I ask Grandmother. She wants to go to an art museum. When I was younger and Grandmother still lived with Amma’s sister-in-law in Sri Lanka, we would go to the museum whenever she visited. Vidya, then a teenager, came with us. Vidya and I would bring our sketchbooks in identical messenger bags and try to sketch out the paintings we liked. Once they had a visiting exhibit featuring photographs of Bharatanatyam dancers. I walked around the room for hours, sitting on the benches and trying to draw the dancers’ curves. My child hands cramped up and my fingers refused to move, until Vidya took my hand and showed me how to sketch with my arm as a brush. “Art isn’t small,” she said. “Don’t try to fit it into your fist.”
Nisha wants to go with us. I dress Grandmother in a saree because she refuses to leave the house in anything else. I push her feet into sandals and buckle the straps. She leans heavily on me as she walks out to the car.
“We could use the wheelchair,” I say. I’ve loaded it into the trunk.
She shakes her head. Her spine stands a little taller. I help her into the backseat and she buckles her seat belt. I put her walking stick on her lap.
We pick up Nisha on the way. I play Grandmother’s favorite CD of calm, melodious Tamil music from the sixties, and she drifts off to sleep. Nisha holds my hand as I drive. Her thumb makes little circles on the back of my palm.
Grandmother hobbles from the parking garage to the museum. She won’t even lean on me for support. She uses her walking stick and stands with her head high, looking more like a schoolteacher than ever, her white hair in a bun at the nape of her neck. Her eyes are clear, eager.
Nisha and I trail behind her. Nisha walks closer to me than normal, her arms brushing mine.
In front of the museum, a homeless woman sits against a tree. Grandmother stops. She pulls out the small coin purse she wears tucked into the waistband of her saree, counts out three dollar bills and a nickel, and drops them into the woman’s outstretched Au Bon Pain cup.

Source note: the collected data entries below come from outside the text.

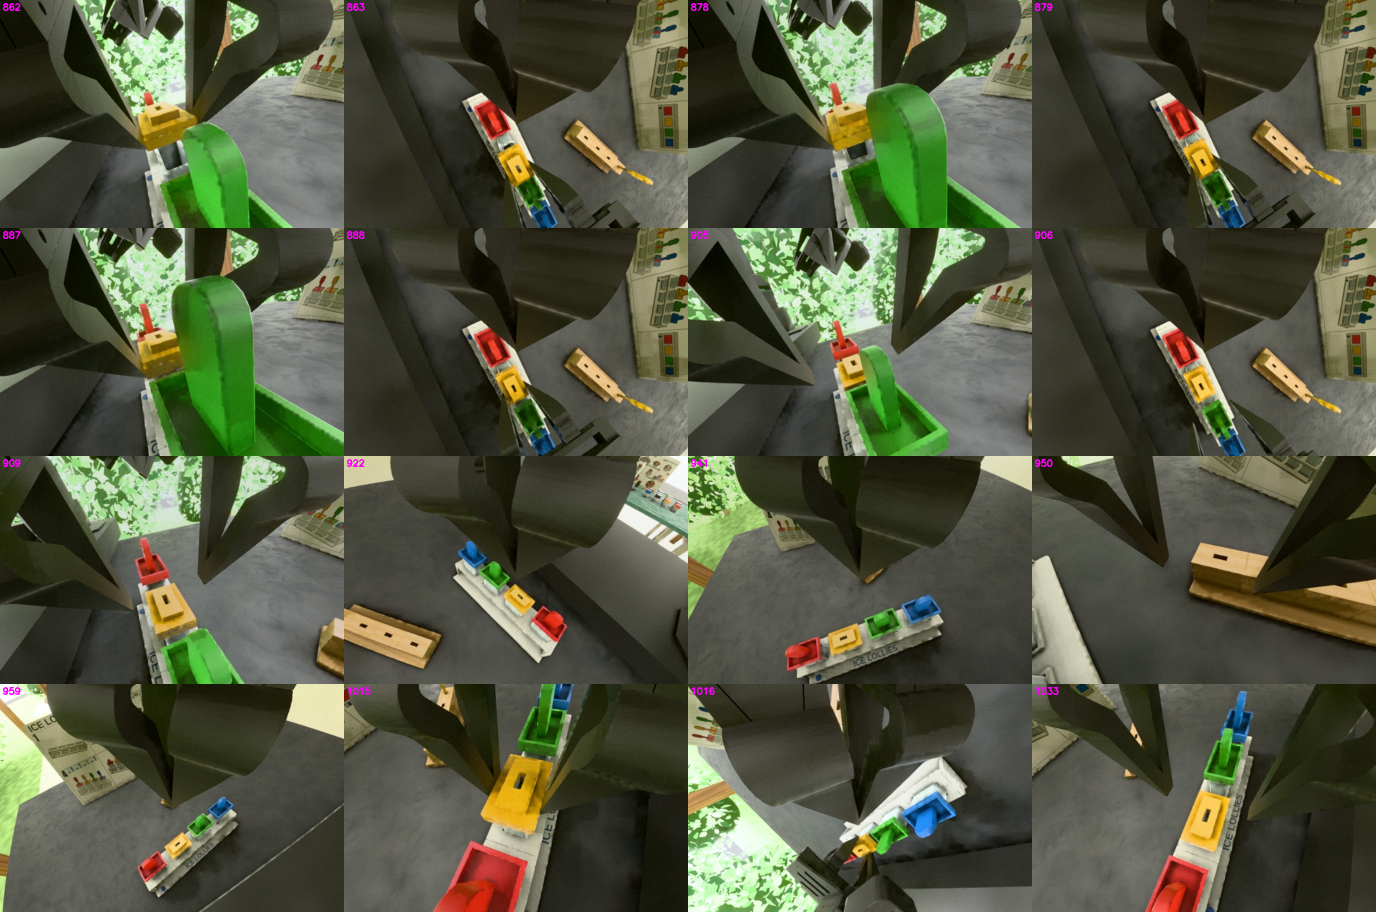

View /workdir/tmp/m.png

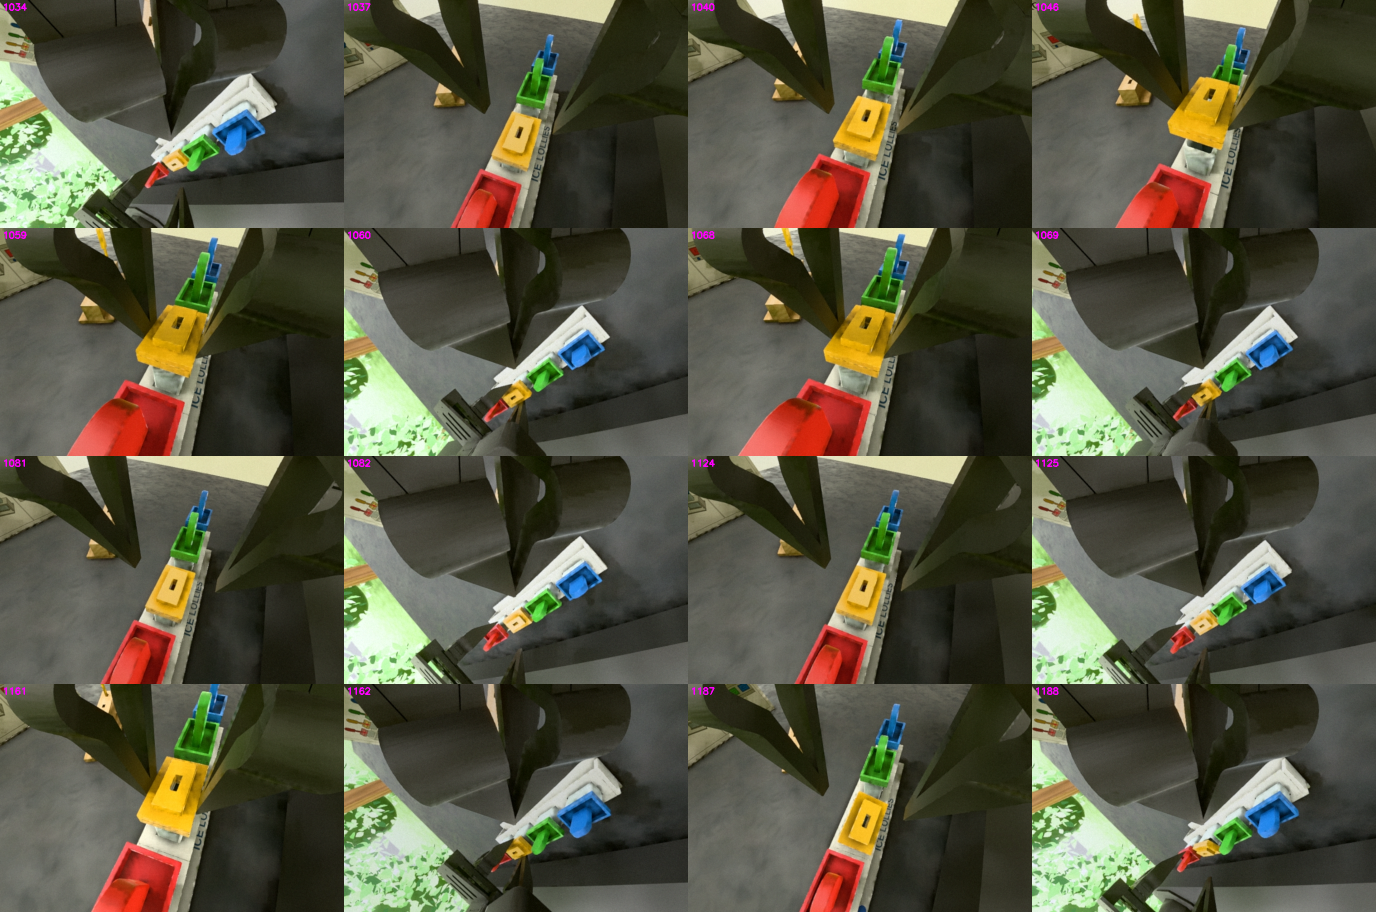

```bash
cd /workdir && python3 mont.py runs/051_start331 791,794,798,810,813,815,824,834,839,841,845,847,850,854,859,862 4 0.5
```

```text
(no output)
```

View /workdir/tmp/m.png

As we walk away, Grandmother says to me, “Always help out the beggars who sit outside temples.”
“This is a museum, Ammamma.”
She smiles and pats my cheek. “Come, Vidya. Let’s go practice your art.”
We let her lead. Instead of heading toward the MFA, she turns and walks toward the Isabella Stewart Gardner Museum. She’s always liked it better, with its rooms arranged like a house, ready for afternoon tea. Halfway there, she stops to rest on a park bench and watches geese eat grass. Green blades stick to their beaks as they waddle from patch to patch.
“How can she know the way to the museum but still call you Vidya?” Nisha asks.
“She always came here with Vidya.”
“And you.”
Nisha buys tickets while I check our coats and bags. Grandmother looks up through the glass walls of the entrance. I wonder if she remembers the way through the museum. We used to spend hours wandering the rooms. When I was younger, I imagined that ghosts still roamed the halls, going about their business as usual, arranging their hair in front of the smoky mirrors, having tea on the silk sofas, entertaining guests with a piano concert in the Tapestry Room.
Grandmother uses her walking stick as we go through the glass corridor to the historic building. I take it in, the arched brick doorways, the courtyard with gothic windows reaching up to the glass roof, the sound of falling water and people’s hushed conversations. My muscles relax of their own accord. I hadn’t even realized they were tense.
Nisha helps Grandmother sit down on a stone bench.
“Go on,” Grandmother says. “Go see the dancer.”
She remembers. I walk down into the Spanish Cloister, with its ceramic-tiled walls and scalloped stone archway. Life-sized and framed, it’s as if the whole room was built just to house this
painting. El Jaleo. The ruckus. A woman dances flamenco while black-suited men play guitars in the background. One man arches his head back. The dancer tilts at an impossible angle, her hand pointing toward the courtyard, volumes of fabric cascading off her hip. When I was younger I tried to sketch it, but my figure always seemed too stiff, too posed.
I wish I’d brought a sketchpad to try now. Maybe I’m ready. I watch the painting for a while longer. My back unknots.
When I join Grandmother, she’s dozing against Nisha’s shoulder. I shake her gently.
“Ammamma? Are you ready to go?”
She snaps awake and looks confused. “Did we see the paintings?”
“Not yet.”
She blinks clarity into her eyes and stands up. We walk through the Yellow Room, one of her favorite places, where a mirror lets us watch ourselves watch the paintings. Nocturne, Blue and Silver: Battersea Reach. The Blue Room, with its striped wallpaper and dainty sofas. A pale woman against the dawn, her red hair blowing in the wind. The Shower of Gold.
I wonder if Grandmother can remember the paintings’ names she used to help me memorize. Her face slides in and out of attention as we walk. At the bottom of the stairs, she turns to me.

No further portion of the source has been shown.